Colombia is a nation that believes firmly in the benefits of integration, that has worked tirelessly for the future of the Andean Community, and that is fully committed to the process that unites us today.

I state this straightforwardly because it is an irrefutable fact that also commits our efforts in the national and international spheres. As our national constitution so aptly establishes, the Colombian State actively seeks economic, social, and political integration with the other countries, particularly those of Latin America.

But above and beyond what the law orders, integration, for us, is a living vocation: a vocation inspired in the Bolivarian ideal whose dream of unity was stamped on the Amphictyonic Congress of Panama and the "Gran Colombia;" a vocation that I also learned from my father, former President Misael Pastrana Borrero, who was responsible for sanctioning the law that incorporated the Cartagena Agreement into our domestic legislation; and a vocation that was born of my own experience, in which I have been able to confirm that the force of the Latin American countries –and more particularly of the Andean countries-- lies in the union of their efforts, potentials, and complementary advantages.

More than three decades have been spent putting together a common undertaking that we cannot just scrap. On the contrary, our duty today is to build on the accomplishments of the last decade of the twentieth century, when we breathed new life into the Community and in Trujillo designed a complete "Andean Integration System."

We now have regional institutions in which we can take pride –even if compared with the development of other integration groups--, led by the Presidential Council; with important decision-making bodies like the Andean Council of Foreign Ministers and the Commission; administrative bodies such as the General Secretariat; legal bodies like the Andean Court of Justice; and deliberating bodies such as the Andean Parliament.

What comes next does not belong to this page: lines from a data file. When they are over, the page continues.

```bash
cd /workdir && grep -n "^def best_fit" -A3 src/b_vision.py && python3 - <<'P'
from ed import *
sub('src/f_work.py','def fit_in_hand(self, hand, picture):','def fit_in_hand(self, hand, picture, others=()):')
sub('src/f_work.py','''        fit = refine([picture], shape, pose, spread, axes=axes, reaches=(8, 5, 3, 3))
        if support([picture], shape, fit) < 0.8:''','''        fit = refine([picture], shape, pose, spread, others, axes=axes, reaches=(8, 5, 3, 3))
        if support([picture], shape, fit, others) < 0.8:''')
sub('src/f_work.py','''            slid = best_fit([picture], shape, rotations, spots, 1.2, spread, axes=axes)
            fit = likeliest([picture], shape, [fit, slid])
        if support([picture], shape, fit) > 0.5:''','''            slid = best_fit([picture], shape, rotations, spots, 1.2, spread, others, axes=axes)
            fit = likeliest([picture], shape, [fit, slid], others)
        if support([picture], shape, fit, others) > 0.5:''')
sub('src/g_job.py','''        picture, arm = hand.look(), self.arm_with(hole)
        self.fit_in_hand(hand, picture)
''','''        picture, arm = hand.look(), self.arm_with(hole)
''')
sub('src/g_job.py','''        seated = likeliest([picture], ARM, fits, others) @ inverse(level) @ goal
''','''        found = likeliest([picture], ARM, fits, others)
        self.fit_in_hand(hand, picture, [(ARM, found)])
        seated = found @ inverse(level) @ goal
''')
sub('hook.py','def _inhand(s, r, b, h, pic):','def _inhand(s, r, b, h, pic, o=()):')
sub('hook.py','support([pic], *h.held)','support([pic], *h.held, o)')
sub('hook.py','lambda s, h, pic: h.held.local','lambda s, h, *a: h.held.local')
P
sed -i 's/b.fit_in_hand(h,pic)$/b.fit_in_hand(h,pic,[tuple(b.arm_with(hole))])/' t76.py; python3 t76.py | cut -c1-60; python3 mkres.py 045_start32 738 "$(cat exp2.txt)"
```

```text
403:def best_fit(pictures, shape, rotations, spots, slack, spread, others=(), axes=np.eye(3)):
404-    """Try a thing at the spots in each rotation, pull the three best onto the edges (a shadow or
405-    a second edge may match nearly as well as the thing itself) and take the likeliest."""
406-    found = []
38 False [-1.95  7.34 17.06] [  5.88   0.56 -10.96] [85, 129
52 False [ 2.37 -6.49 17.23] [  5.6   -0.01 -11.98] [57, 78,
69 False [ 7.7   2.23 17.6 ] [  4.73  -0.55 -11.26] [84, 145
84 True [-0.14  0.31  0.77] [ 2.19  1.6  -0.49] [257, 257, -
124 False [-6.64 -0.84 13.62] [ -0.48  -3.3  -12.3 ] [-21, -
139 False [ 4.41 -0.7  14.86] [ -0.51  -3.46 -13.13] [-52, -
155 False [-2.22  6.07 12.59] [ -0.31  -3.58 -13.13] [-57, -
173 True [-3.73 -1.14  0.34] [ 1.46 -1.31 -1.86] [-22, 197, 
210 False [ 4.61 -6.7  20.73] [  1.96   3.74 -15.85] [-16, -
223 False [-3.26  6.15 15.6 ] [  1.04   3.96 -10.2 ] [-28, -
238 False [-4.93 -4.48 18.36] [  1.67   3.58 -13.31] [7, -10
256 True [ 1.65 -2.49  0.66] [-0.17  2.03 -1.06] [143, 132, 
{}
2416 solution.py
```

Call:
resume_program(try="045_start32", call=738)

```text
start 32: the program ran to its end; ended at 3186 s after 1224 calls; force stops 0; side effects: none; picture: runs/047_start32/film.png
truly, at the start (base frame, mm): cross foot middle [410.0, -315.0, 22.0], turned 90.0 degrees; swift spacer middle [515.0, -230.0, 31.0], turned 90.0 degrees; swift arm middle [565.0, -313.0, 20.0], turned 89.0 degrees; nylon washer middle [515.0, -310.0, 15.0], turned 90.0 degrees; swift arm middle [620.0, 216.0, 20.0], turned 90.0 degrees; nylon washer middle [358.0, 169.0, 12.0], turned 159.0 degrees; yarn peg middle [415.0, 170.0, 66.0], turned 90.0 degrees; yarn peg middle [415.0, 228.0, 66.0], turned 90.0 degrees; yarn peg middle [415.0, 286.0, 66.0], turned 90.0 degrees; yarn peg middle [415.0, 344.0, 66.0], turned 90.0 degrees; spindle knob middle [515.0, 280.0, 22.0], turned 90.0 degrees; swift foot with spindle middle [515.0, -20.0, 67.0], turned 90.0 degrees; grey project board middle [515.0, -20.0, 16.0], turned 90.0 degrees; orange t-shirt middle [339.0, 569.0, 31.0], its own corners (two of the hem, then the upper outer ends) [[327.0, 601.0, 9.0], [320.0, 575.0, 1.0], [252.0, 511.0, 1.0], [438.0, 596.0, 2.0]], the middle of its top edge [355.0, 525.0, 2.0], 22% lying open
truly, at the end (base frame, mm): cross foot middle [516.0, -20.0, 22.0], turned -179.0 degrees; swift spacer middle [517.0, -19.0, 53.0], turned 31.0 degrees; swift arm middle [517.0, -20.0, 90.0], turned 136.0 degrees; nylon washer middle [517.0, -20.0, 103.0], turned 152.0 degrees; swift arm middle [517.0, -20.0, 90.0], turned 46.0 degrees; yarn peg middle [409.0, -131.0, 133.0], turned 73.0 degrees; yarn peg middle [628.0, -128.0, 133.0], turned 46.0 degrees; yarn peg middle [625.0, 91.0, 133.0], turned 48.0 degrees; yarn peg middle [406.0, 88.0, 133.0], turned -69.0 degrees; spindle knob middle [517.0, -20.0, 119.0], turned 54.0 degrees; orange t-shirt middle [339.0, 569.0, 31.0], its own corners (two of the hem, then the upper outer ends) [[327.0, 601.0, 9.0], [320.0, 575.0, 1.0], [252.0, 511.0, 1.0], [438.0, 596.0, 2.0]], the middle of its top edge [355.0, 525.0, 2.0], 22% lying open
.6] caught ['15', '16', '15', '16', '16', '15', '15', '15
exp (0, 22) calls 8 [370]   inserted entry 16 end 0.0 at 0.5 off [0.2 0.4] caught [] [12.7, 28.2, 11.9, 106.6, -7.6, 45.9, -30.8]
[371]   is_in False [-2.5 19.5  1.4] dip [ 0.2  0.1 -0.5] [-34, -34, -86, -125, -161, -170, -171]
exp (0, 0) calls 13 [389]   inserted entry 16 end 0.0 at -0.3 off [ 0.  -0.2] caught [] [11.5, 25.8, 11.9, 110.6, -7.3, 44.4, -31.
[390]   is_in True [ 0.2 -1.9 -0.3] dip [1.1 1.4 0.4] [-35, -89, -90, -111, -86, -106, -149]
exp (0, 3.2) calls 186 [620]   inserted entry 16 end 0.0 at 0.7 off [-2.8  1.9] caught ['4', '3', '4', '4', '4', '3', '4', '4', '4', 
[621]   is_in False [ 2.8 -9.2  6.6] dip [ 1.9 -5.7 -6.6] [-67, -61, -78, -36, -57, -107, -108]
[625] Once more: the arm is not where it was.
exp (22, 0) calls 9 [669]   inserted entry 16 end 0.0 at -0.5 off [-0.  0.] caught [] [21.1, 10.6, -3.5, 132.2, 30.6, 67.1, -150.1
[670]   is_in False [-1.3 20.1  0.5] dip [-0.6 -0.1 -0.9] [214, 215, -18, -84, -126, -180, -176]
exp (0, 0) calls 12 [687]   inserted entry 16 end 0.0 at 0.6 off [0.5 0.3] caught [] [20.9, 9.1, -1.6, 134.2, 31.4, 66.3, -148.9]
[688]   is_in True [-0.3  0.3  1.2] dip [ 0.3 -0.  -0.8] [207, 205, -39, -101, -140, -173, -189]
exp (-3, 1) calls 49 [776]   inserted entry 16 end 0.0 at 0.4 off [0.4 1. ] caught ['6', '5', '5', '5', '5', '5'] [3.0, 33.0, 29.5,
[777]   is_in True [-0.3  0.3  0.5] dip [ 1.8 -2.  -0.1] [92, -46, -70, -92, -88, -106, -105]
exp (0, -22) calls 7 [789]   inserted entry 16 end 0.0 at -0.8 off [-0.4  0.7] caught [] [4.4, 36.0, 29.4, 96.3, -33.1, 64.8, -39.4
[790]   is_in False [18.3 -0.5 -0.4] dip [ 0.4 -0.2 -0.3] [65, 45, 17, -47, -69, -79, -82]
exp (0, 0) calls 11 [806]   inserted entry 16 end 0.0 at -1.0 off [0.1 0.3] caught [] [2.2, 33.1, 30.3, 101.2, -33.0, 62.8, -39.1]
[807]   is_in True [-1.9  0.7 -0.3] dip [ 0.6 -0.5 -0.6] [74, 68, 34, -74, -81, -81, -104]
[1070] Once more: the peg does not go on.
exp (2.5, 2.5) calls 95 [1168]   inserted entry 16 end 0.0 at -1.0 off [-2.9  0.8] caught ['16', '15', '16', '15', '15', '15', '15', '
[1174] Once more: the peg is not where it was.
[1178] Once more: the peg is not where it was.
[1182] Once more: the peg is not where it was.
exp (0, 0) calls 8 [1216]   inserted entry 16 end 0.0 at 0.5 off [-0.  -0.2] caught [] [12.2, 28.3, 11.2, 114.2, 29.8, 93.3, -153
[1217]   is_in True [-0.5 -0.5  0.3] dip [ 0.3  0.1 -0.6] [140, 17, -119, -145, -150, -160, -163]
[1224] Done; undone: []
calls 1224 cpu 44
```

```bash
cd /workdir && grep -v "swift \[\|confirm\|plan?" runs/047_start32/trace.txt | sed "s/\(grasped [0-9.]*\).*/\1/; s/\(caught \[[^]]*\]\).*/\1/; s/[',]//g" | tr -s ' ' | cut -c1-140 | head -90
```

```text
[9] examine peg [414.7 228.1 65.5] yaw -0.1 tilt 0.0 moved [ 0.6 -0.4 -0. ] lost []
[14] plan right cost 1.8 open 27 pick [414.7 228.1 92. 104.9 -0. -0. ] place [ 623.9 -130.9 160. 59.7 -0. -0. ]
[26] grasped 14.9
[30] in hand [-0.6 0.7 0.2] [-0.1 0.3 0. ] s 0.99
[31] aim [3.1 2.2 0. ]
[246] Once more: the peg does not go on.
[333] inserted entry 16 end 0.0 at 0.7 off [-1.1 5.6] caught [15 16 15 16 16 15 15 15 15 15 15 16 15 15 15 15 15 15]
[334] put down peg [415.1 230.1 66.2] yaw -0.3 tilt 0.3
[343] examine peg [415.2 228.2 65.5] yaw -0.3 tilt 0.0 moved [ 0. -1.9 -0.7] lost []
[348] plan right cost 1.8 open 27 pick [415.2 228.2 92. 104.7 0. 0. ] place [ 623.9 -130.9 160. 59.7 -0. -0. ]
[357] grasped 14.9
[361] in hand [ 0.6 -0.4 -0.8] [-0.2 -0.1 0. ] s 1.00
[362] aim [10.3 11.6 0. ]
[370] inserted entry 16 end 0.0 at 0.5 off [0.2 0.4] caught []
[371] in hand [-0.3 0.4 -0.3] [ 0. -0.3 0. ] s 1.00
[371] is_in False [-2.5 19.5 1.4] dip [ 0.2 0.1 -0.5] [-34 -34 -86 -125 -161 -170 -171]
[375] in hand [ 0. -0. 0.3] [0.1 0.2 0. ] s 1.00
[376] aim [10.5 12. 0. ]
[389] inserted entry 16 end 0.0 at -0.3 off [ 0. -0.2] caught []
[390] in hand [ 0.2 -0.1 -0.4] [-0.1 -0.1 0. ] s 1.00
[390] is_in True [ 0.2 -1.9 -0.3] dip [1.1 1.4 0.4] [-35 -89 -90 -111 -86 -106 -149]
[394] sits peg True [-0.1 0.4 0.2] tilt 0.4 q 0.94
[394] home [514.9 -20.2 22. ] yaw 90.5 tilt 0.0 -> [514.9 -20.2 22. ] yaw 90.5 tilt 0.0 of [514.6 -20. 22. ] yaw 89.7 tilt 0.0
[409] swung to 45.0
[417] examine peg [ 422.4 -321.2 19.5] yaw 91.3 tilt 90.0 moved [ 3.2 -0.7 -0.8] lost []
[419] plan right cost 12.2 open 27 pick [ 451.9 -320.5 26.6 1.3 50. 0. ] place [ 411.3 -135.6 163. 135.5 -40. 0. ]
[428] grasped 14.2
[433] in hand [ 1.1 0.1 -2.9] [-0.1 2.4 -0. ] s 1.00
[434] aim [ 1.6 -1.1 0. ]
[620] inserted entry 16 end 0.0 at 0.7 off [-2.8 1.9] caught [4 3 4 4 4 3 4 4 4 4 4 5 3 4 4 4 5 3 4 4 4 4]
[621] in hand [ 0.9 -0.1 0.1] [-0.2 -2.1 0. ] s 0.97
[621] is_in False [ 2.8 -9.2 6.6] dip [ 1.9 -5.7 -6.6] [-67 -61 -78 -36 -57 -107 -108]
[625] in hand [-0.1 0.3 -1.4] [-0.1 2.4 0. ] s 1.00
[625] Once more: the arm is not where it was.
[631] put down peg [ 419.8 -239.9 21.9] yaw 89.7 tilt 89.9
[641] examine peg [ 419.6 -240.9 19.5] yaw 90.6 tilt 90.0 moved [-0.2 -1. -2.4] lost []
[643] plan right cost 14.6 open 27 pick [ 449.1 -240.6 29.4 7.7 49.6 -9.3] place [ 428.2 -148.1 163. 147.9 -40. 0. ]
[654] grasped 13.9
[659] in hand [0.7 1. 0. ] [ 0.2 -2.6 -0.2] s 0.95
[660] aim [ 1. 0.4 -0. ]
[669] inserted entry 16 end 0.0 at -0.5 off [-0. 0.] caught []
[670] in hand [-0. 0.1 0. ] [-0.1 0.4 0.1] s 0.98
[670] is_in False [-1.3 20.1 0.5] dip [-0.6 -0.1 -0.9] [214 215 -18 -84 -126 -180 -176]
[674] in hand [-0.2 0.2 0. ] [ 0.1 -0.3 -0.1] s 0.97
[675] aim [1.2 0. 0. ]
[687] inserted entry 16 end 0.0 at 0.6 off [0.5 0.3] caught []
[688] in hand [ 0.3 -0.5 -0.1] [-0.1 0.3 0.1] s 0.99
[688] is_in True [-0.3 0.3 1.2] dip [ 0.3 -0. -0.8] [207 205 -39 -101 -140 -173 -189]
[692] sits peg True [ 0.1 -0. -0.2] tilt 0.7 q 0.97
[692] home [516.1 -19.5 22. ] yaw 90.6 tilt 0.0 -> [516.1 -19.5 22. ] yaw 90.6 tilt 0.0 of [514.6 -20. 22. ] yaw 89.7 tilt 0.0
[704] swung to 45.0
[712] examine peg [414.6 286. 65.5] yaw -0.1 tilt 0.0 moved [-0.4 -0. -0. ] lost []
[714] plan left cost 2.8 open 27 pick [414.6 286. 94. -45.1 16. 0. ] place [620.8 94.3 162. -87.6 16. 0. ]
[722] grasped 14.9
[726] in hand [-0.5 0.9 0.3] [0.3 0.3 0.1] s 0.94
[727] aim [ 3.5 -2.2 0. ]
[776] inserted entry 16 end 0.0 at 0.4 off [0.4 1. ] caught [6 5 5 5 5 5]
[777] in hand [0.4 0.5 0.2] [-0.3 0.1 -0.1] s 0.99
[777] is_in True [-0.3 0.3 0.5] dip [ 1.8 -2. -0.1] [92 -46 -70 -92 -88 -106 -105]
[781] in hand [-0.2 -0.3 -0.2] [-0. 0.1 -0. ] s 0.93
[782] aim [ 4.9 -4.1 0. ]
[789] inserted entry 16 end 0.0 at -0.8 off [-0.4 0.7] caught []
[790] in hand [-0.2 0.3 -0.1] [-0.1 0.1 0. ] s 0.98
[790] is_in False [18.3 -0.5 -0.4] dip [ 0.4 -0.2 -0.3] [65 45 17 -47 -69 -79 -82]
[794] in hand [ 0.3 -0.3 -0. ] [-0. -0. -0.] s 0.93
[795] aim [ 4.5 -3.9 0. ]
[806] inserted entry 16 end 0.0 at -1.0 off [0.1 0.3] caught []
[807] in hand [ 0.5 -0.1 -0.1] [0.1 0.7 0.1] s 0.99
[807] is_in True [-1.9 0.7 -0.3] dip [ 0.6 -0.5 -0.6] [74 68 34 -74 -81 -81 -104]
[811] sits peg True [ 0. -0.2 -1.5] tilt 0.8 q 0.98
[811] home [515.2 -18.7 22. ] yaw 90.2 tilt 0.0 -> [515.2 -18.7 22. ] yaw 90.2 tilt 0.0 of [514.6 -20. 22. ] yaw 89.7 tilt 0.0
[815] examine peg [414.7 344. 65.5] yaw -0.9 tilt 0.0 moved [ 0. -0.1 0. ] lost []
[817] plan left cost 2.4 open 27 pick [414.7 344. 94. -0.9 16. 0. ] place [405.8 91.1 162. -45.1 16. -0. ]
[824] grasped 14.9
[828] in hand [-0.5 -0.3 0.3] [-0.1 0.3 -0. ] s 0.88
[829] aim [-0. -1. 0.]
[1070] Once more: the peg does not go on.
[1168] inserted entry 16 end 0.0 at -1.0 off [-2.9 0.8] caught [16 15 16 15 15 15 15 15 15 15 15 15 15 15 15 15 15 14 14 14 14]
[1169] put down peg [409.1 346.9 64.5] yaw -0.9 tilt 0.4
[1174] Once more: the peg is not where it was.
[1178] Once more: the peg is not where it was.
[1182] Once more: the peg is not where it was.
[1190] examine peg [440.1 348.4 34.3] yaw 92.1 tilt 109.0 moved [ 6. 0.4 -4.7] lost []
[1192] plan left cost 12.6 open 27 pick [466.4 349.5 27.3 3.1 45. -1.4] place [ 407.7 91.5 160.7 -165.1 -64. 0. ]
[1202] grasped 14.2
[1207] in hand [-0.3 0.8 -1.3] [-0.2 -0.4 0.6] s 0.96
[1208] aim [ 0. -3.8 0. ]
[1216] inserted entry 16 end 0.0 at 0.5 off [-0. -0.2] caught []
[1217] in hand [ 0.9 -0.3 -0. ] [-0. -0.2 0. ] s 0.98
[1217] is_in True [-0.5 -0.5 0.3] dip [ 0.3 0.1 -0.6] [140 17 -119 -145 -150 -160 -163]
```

But this System can only have the validity and operativeness that the member countries give to it. Its successful development or its failure will depend solely upon the 5 member countries and, more particularly, on their leaders, who must look upon integration not as a process that is moving ahead by inertia, but as an essential objective that produces more benefits than problems and that we must care for and encourage.

The message that we must send the world, which views the Andean integration process with interest and is ready to take decisions for investment in our countries, is that we have a well-established, reliable integration system, with clearly-defined playing rules and serious commitments, endowed with legal security and stability.

It is therefore essential that we strengthen the System’s bodies by guaranteeing their fully operational status and respect for their institutional nature and, in particular, by complying with the decisions handed down by the Andean Court of Justice.

Overcoming the lack of compliance that violates the Cartagena Agreement is crucial if the credibility of the Andean Community is to be restored in our own eyes and those of others. It is our duty to abide by the regional legislative system and to work toward its improvement!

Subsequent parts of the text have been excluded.